Switch to aflibercept or ranibizumab after initial treatment with bevacizumab in eyes with neovascular AMD

Publication

Switch to aflibercept or ranibizumab after initial treatment with bevacizumab in eyes with neovascular AMD

Journal Paper/Review - May 23, 2017

Waizel Maria, Todorova Margarita, Masyk Michael, Wolf Katharina, Rickmann Annekatrin, Helaiwa Khaled, Blanke Björn R., Szurman Peter

Citation

Waizel M, Todorova M, Masyk M, Wolf K, Rickmann A, Helaiwa K, Blanke B, Szurman P. Switch to aflibercept or ranibizumab after initial treatment with bevacizumab in eyes with neovascular AMD. BMC Ophthalmol 2017; 17:79.

Type

Journal Paper/Review (English)

Journal

BMC Ophthalmol 2017; 17

Publication Date

May 23, 2017

Brief description/objective

BACKGROUND: To evaluate changes in central macular thickness (CMT) and visual outcome in patients with neovascular age-related macular degeneration (AMD) treated initially with bevacizumab and subsequently switched to either aflibercept or ranibizumab.

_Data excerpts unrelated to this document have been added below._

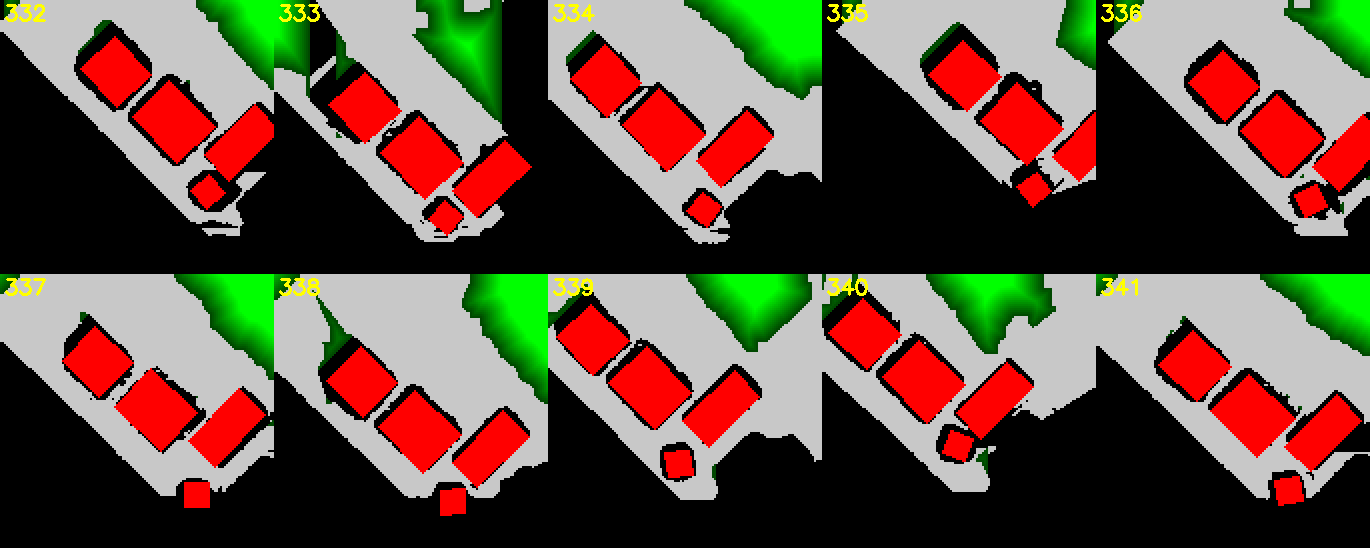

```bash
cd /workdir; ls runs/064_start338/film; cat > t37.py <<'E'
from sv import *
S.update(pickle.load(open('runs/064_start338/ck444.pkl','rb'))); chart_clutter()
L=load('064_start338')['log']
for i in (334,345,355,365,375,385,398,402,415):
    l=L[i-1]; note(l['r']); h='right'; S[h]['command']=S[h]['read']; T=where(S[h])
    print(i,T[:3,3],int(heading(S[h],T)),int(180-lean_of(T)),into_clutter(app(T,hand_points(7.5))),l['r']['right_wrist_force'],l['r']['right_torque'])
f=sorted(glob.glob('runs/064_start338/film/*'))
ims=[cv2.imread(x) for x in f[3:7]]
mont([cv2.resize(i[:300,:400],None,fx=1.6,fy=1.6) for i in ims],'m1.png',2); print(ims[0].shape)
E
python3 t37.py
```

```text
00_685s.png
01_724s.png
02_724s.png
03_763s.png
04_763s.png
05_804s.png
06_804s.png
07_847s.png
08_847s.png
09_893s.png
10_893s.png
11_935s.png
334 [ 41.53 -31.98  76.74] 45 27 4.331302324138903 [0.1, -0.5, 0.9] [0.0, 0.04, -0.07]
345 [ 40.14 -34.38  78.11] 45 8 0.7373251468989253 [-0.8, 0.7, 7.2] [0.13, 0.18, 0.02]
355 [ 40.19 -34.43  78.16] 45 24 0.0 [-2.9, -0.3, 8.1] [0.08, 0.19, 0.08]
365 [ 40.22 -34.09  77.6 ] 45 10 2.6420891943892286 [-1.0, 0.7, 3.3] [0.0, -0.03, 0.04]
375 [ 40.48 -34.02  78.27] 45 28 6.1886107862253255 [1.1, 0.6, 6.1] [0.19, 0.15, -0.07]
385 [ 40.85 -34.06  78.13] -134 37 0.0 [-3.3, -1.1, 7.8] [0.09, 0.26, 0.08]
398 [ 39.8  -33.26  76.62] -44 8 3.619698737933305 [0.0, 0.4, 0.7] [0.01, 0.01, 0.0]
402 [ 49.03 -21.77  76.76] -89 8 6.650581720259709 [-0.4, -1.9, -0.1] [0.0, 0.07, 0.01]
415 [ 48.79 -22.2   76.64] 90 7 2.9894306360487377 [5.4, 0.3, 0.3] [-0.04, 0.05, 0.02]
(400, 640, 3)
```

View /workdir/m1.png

METHODS: Observational clinical study was performed. We measured the structural outcome (CMT on SD-OCT; μm) and the visual outcome (best corrected visual acuity (BCVA); logMAR), as follows: before treatment (at baseline), following bevacizumab treatment (switch follow-up) and after switching from bevacizumab to aflibercept- or ranibizumab treatment (final follow-up, AG/, RG).

RESULTS: From a total of 96 eyes treated with intravitreal injections of bevacizumab (10.5 ± 7.6 (mean ± SD)), 58 eyes switched to aflibercept (6.5 ± 3.9; AG) and 38 eyes switched to ranibizumab (7.1 ± 5.3; RG) (≥ 3 injections, each). In addition, these eyes were compared to 37 eyes under bevacizumab monotherapy.

PRIMARY OUTCOME: In the AG, the CMT decreased slightly from 430 ± 220 μm at baseline to 419 ± 212 μm at switch follow-up (p = 0.86), but decreased significantly to 318 ± 159 μm at final follow-up, AG (p < 0.0001). In the ranibizumab group (RG), the CMT increased from 396 ± 174 μm at baseline to 499 ± 333 μm at switch follow-up (p = 0.012), but decreased significantly to 394 ± 202 μm at final follow-up, RG (p = 0.007). Secondary outcome: In the AG, the mean BCVA worsened from logMAR 0.57 ± 0.33 at baseline to 0.63 ± 0.30 at switch follow-up and improved slightly to 0.53 ± 0.71 at final follow-up, AG (p = 0.46). In the RG, mean BCVA worsened from 0.57 ± 0.28 at baseline to 0.64 ± 0.31 at switch follow-up and improved slightly to 0.60 ± 0.36 at final follow-up, RG (p = 0.64).

CONCLUSION: Switching from bevacizumab to either aflibercept, or ranibizumab, has a strong anatomical effect in eyes with neovascular AMD. Nevertheless, even if the switch to aflibercept shows a minimal functional benefit over that to ranibizumab, visual prognosis remains limited.